Foolishly, I expected that Dante would be alive again after Cisco’s time travel.

Oliver said if he’d had Barry’s power he would’ve saved his parents. Somewhere Black Canary is asking if she’s chopped liver. And how about Havenrock? 15,000 people dead.

Speaking of Havenrock, I thought Felicity was going to tell Cisco that she redirected Dahrk’s missile there, rather than having it hit a bigger city.

Thanks for jogging my memory. I remember that line (now). Even more hopeful for the real Oliver Queen to be in that universe. So far, Justice League Unlimited got it right, but Smallville and Arrow both gave us watered down Bruce Waynes.

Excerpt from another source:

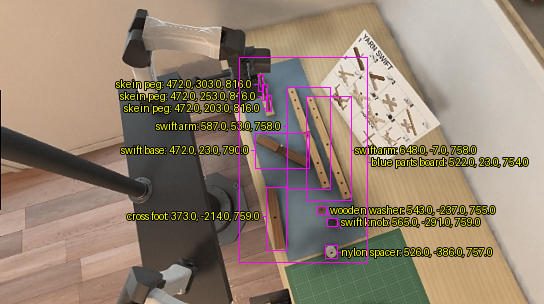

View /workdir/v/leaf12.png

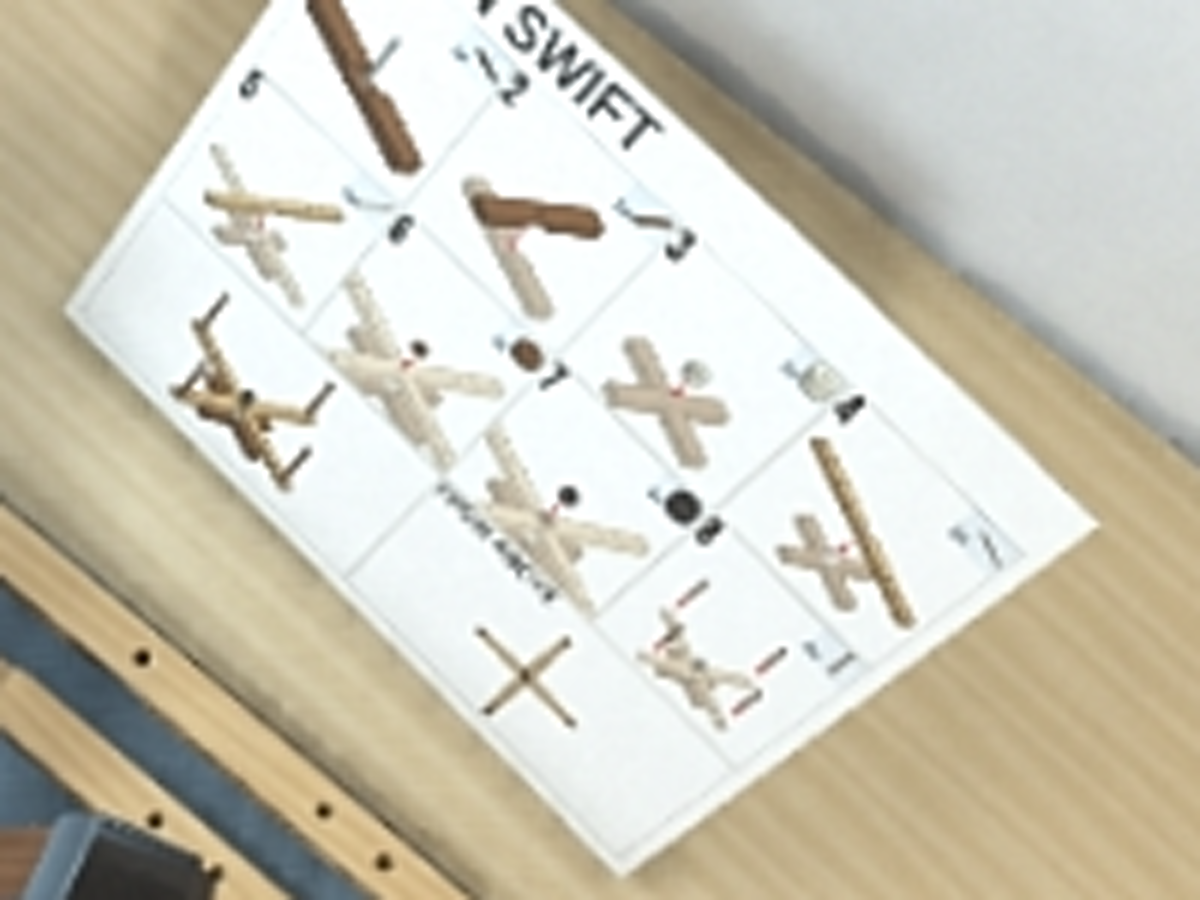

The old guy who turns up to trade Barry to the aliens looks really good considering how old he must be - he was in his mid-to-late 20s in 1951 - so he’s got to be in his 90s in 2016.

Lazarus Pit?

Good point.

I made the same comment, while I was watching.

In this case, it’s particularly amusing to me, since the promotion for the crossover claimed the Dominators were going to be made to look like how MacFarlaine drew them in Invasion!..which…aside from their faces being excessively lined…not so much.

The more human you look, the more likely you are to get clothes. Kryptonians and Green Martians get clothes, but White Martians are naked.

Hm, I’m sure there’s something going on there we should be offended about.